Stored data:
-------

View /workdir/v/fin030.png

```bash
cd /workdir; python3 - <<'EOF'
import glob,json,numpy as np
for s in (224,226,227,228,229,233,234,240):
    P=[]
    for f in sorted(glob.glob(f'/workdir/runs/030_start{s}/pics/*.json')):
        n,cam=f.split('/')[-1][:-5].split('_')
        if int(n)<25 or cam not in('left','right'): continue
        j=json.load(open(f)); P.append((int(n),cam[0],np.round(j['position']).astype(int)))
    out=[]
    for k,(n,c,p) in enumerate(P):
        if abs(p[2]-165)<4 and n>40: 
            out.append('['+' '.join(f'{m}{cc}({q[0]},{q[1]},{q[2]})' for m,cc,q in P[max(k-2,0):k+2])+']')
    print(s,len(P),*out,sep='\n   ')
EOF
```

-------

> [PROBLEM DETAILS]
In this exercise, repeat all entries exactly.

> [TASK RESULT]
View /workdir/v/fin030.png

```bash
cd /workdir; python3 - <<'EOF'
import glob,json,numpy as np
for s in (224,226,227,228,229,233,234,240):
    P=[]
    for f in sorted(glob.glob(f'/workdir/runs/030_start{s}/pics/*.json')):
        n,cam=f.split('/')[-1][:-5].split('_')
        if int(n)<25 or cam not in('left','right'): continue
        j=json.load(open(f)); P.append((int(n),cam[0],np.round(j['position']).astype(int)))
    out=[]
    for k,(n,c,p) in enumerate(P):
        if abs(p[2]-165)<4 and n>40: 
            out.append('['+' '.join(f'{m}{cc}({q[0]},{q[1]},{q[2]})' for m,cc,q in P[max(k-2,0):k+2])+']')
    print(s,len(P),*out,sep='\n   ')
EOF
```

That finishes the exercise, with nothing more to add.